The programme, scheduled to run from 1 June to 31 August, will focus on practical fact-checking and OSINT applications, mentorship sessions, and the production of fact-checks and investigative reports.
Mariam Ileyemi, a PREMIUM TIMES reporter, has been selected for the 2026 Kwame Karikari Fact-checking and Open Source Intelligence (OSINT) Fellowship alongside 12 other journalists from across West Africa.
Ms Ileyemi emerged as one of the successful applicants selected from entries submitted across Nigeria, Ghana, Liberia, Sierra Leone, and The Gambia. The fellowship, organised by DUBAWA, aims to strengthen verification, accountability journalism, and efforts to combat misinformation and information disorder across the sub-region.
Other fellows selected for the programme are Opeyemi Lawal (Nigeria), Alfred Koroma (Sierra Leone), Aisha Ayanna (The Gambia), Clinton Yeboah (Ghana), David Solomon (Sierra Leone), Eric Margo (Ghana), and Mark Smith (Ghana). Others are Promise Eze (Nigeria), Momodu Janneh (The Gambia), Nukanah Kollie (Liberia), Yankuna Corr (The Gambia), and Meshack Muin (Liberia).

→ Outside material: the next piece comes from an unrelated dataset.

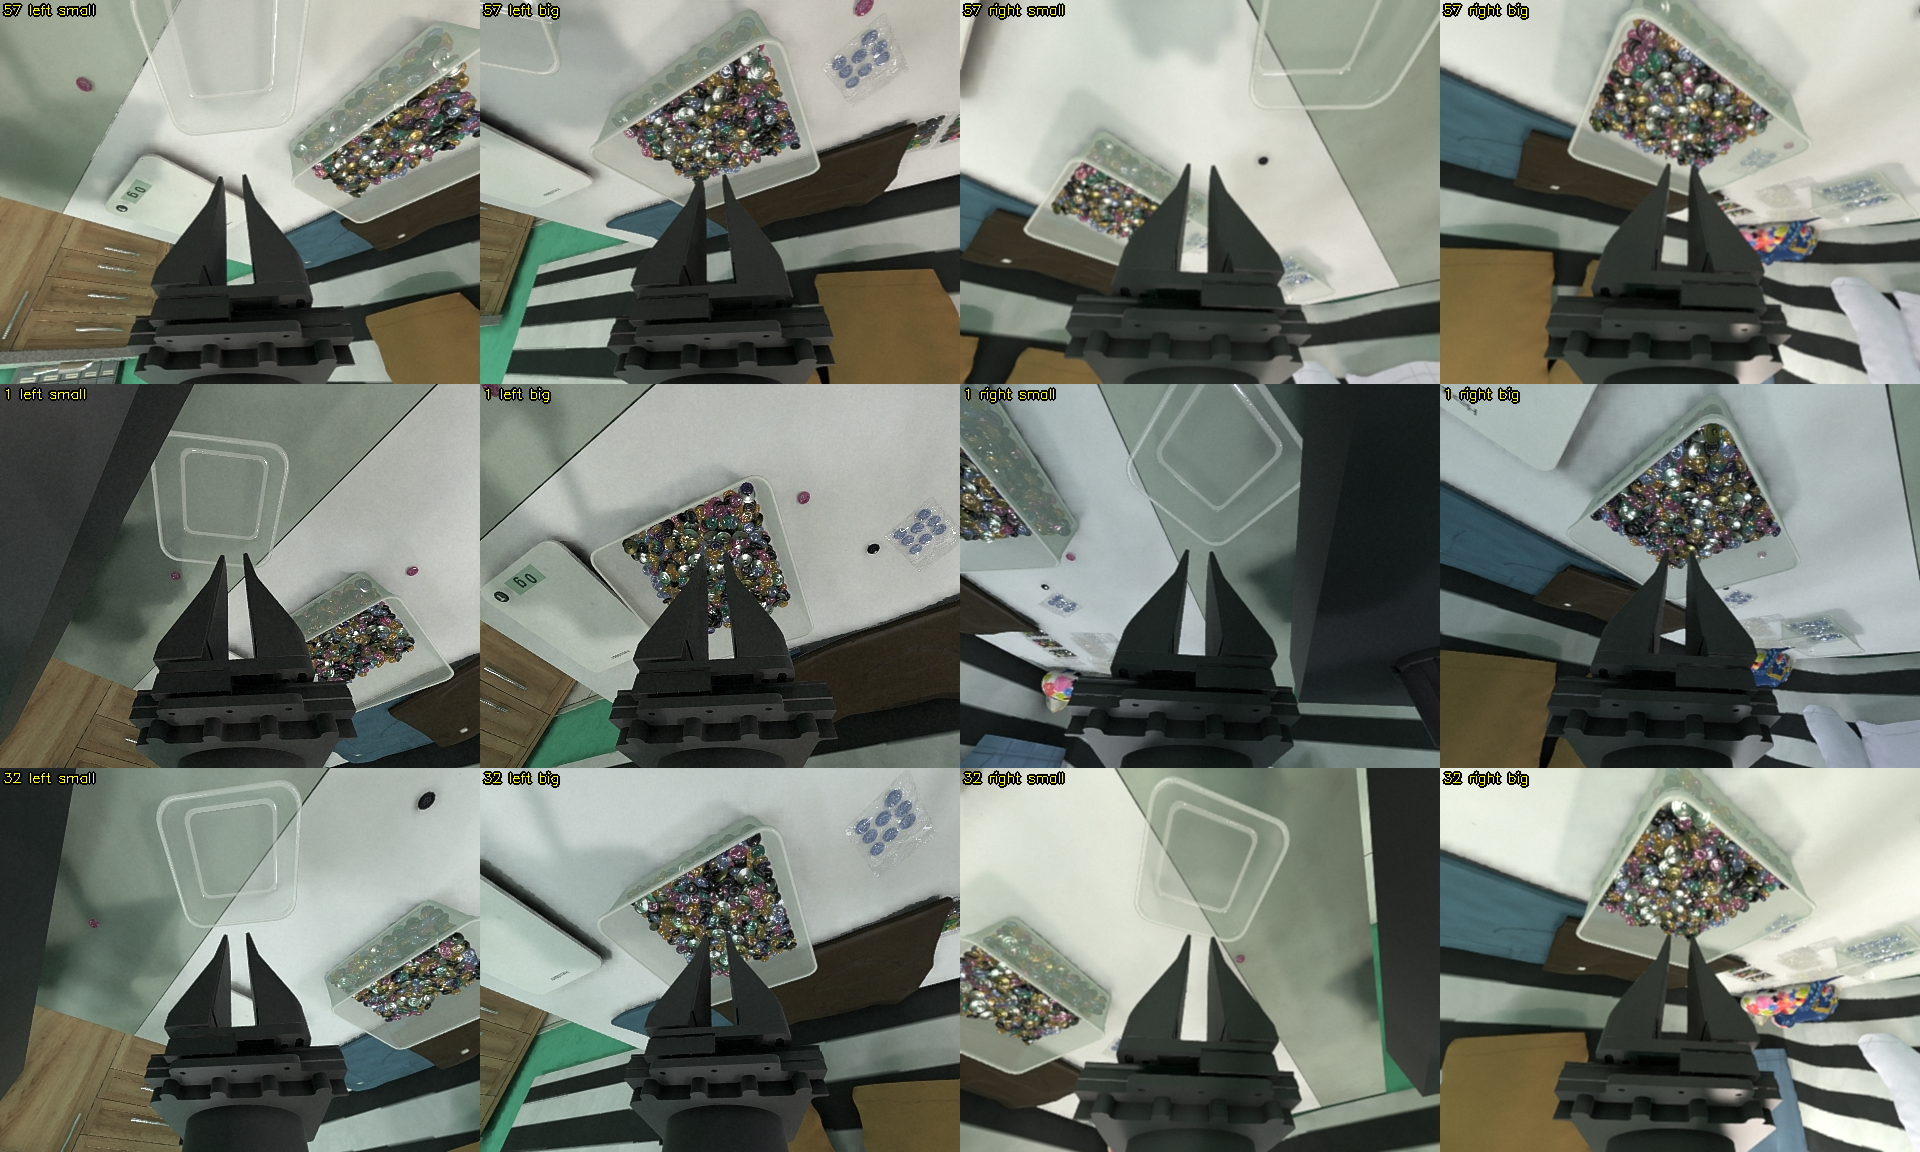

The selected fellows underwent a rigorous selection process involving applications, interviews, and final evaluations before participating in a mandatory three-day virtual training held from 6 to 8 May.
The training brought together 13 journalists from newsrooms across West Africa and exposed participants to fact-checking methodologies, media literacy, verification and OSINT tools, ethical reporting, and the evolving landscape of misinformation.
Named after Kwame Karikari, a professor and media freedom advocate, the fellowship is designed to equip participants with knowledge of the accountability journalism ecosystem in West Africa and strategies for tackling information disorder through legal, regulatory, and media literacy approaches.
Participants will also receive training in fact-checking methodologies, journalism ethics and verification, data analysis and presentation, media literacy, social media monitoring and analysis, website investigations, freedom of information and right-to-information laws in West Africa, as well as digital verification tools.
The three-month fellowship, scheduled to run from 1 June to 31 August 2026, will focus on practical fact-checking and OSINT applications, mentorship sessions, and the production of fact-checks and investigative reports.
Now in its eighth year, the programme has become a key intervention in tackling information disorder across the region. A major component of the fellowship is the integration of OSINT techniques into journalism practice, helping fellows trace digital footprints, authenticate user-generated content, and identify coordinated online disinformation campaigns.
Ms Ileyemi is a journalist on the Development Desk at PREMIUM TIMES, where she reports on health, gender, and development issues.
Her work has examined maternal health, primary healthcare, public health systems, and health policy. She recently emerged as the PREMIUM TIMES Reporter of the Year 2025 at the organisation’s Annual Editorial Awards.
She is a fellow of the 2025 Africa Health Communications Fellowship by fraycollege, South Africa, and a beneficiary of the 2023 Media-EIS Fellowship.
She is also a recipient of the Mamman Marshall Scholarship for Women in Journalism and was nominated for the 2024 Nigeria Healthcare Excellence Award in the Prevent Epidemics category.